Cameron Says It’s Right to Suspend Some Sanctions on Myanmar
U.K. Prime Minister David Cameron, right, meets with opposition leader Aung San Suu Kyi in Yangon, Myanmar. Photographer: Peter Macdiarmid/Getty Images

U.K. Prime Minister David Cameron took the first steps by a Western leader to end Myanmar’s political and economic isolation by calling for an easing of sanctions to encourage further moves toward democracy.

Speaking alongside Nobel Peace Prize laureate Aung San Suu Kyi, Myanmar’s opposition leader, at her lakeside home in Yangon today, Cameron said the European Union should suspend rather than abolish sanctions apart from an arms embargo at an April 23 meeting. That would reward the military-backed leadership for changes so far while maintaining pressure on the government.

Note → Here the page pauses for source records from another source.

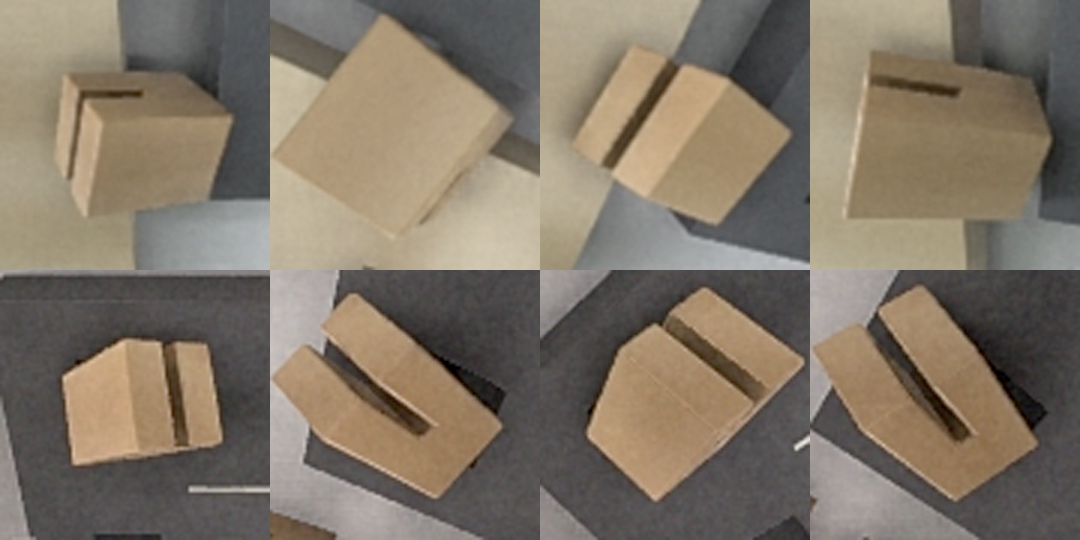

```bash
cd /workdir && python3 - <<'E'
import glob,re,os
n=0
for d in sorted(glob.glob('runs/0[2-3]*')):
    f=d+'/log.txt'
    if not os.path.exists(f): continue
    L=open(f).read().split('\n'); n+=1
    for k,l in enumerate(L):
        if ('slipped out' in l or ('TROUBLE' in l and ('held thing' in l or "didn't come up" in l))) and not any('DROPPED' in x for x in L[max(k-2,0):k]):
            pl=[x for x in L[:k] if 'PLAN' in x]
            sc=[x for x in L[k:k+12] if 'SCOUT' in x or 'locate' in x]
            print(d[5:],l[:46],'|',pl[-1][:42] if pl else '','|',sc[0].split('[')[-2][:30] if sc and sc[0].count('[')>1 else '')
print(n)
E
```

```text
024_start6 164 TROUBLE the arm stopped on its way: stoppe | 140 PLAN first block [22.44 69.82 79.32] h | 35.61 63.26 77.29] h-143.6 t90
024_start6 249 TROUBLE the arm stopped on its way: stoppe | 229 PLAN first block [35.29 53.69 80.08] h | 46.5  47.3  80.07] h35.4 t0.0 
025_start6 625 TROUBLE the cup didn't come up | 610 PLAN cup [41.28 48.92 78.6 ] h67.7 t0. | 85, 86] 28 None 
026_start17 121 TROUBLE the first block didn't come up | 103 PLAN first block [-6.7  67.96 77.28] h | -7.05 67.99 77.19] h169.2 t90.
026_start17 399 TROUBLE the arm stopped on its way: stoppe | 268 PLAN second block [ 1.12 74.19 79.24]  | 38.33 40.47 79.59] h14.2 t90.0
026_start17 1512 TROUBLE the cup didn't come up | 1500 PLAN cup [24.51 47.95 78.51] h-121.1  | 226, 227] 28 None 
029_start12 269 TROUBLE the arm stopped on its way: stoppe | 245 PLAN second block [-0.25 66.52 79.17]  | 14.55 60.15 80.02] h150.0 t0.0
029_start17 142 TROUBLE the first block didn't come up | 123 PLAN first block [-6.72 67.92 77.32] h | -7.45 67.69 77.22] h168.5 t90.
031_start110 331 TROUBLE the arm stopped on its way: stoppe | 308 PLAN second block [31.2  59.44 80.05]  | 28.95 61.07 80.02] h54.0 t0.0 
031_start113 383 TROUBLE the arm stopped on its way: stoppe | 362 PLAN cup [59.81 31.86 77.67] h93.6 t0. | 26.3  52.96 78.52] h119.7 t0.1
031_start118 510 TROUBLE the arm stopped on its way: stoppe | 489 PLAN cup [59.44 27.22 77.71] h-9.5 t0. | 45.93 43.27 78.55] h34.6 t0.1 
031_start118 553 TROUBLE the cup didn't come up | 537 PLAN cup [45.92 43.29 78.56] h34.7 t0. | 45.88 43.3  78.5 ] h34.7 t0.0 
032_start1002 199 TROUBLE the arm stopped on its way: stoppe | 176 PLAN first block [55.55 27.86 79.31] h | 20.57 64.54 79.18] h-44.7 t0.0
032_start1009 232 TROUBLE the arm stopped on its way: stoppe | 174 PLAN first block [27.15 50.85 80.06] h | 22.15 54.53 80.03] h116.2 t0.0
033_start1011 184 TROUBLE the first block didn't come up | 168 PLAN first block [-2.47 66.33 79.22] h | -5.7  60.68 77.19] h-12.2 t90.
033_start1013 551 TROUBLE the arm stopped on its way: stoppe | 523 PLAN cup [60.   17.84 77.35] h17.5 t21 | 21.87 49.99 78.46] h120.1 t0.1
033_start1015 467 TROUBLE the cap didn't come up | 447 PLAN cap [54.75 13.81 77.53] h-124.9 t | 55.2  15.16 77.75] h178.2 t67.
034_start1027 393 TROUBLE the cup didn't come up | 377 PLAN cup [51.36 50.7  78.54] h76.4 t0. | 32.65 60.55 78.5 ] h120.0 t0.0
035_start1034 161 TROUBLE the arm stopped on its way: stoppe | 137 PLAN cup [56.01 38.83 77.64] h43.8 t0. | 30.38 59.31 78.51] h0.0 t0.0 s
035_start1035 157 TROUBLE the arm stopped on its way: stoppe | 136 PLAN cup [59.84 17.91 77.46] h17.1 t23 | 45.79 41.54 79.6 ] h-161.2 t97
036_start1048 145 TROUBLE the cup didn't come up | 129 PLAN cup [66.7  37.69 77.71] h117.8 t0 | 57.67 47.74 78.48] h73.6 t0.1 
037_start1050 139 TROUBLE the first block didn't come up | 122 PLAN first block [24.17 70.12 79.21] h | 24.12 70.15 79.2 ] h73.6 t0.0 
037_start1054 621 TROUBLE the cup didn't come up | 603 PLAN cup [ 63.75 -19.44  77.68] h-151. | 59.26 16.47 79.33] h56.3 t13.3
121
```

It was the first visit to Myanmar by a British leader since at least 1948, when the Southeast Asian nation, then known as Burma, gained independence from the U.K.

“I think it is right to take this first step,” Cameron said after 45 minutes of talks with the democracy campaigner during his groundbreaking visit. “If we really want to see a chance of greater freedom and democracy in Burma we should respond when they take action. It’s a bold move.”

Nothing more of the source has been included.